MOBY, 18 (Mute, 2002)

Impossibile non conoscere Moby, ormai. “Play”, il suo disco precedente, ha goduto di una sovra-esposizione mediatica vertiginosa, tutte le 18 canzoni di quell’album sono state utilizzate come colonna sonora di pubblicità e film, i suoi video (memorabile quello di “Natural blues” firmato da David La Chapelle, lo ricordate?) erano continuamente passati su MTV…

Un piccolo miracolo di elettronica accessibile alle masse (10 milioni di copie vendute significheranno qualcosa, no?), musica semplicissima e per questo impossibile da cancellare dalla mente una volta ascoltata. L’idea originale di quell’album stava nell’aver ripescato da vecchi vinili del negozio sotto casa alcuni standard blues, averli campionati e imbastarditi con suoni attualissimi.
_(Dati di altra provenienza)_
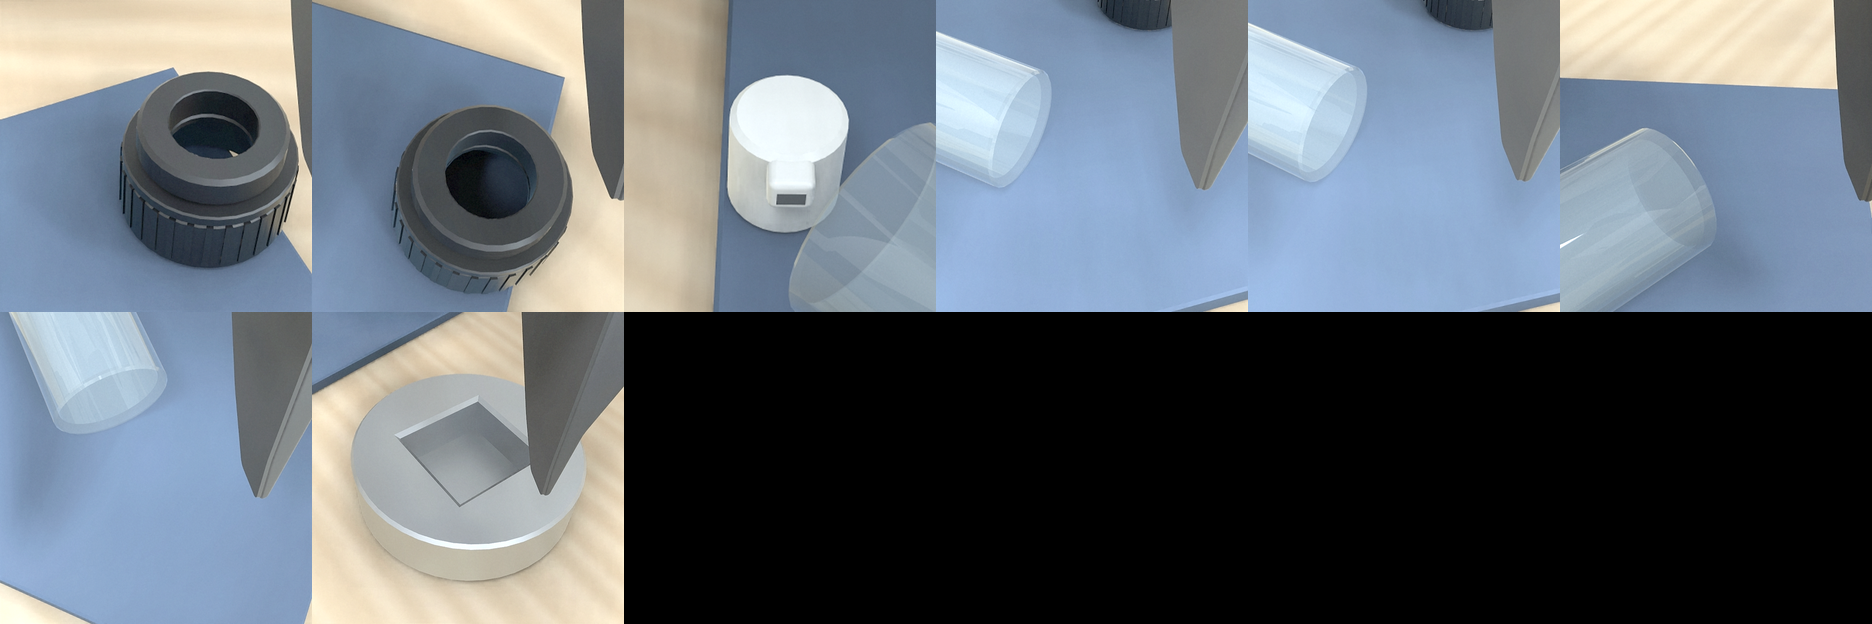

Il risultato poteva anche non piacere, ma “Play” rimane uno dei dischi più importanti degli anni ’90.

Il problema è arrivato quando si è trattato di dare un seguito a quell’album: di fronte alla scelta se spostarsi su nuovi territori (in carriera Moby è passato senza problemi dalla house al punk all’elettronica) o se ripetere una formula vincente, purtroppo il nostro ha adottato la seconda possibilità, con un risultato fiacco ed irritante.

“18” è lunghissimo e fin troppo omogeneo (erano proprio necessari 71 minuti?); le differenze tra le diciotto canzoni sono pochissime e minime, tanto che è difficile che qualcosa si faccia ricordare ai primi ascolti: spiccano “We are all made of stars”, bel primo singolo di atmosfera simile al Bowie berlinese, “Great escape” (semplicissima unione di un violoncello e la bella voce di Azure Ray), “Another woman” (forse la migliore del lotto, un bel groove e un pianoforte che si fa ricordare) e la title track, dai vaghi sapori new age.

Due donne impreziosiscono altre canzoni: Angie Stone compare in quella vivace escursione nei territori old skool che è “Jam for the ladies”, mentre Sinéad O’Connor presta la sua voce, ormai incapace di stupire come agli inizi, alla morbida “Harbour”.

Un disco di elettronica decisamente poco festaiola, da ascoltare, come suggerisce il suo creatore, di notte, da soli, nella propria stanza.
Qualcosa da salvare c’è, ma poche tracce belle non bastano a risollevare un album deludente non tanto per la qualità, ma perché somiglia a una continua autocitazione, e alla lunga tutto questo finisce per essere irritante.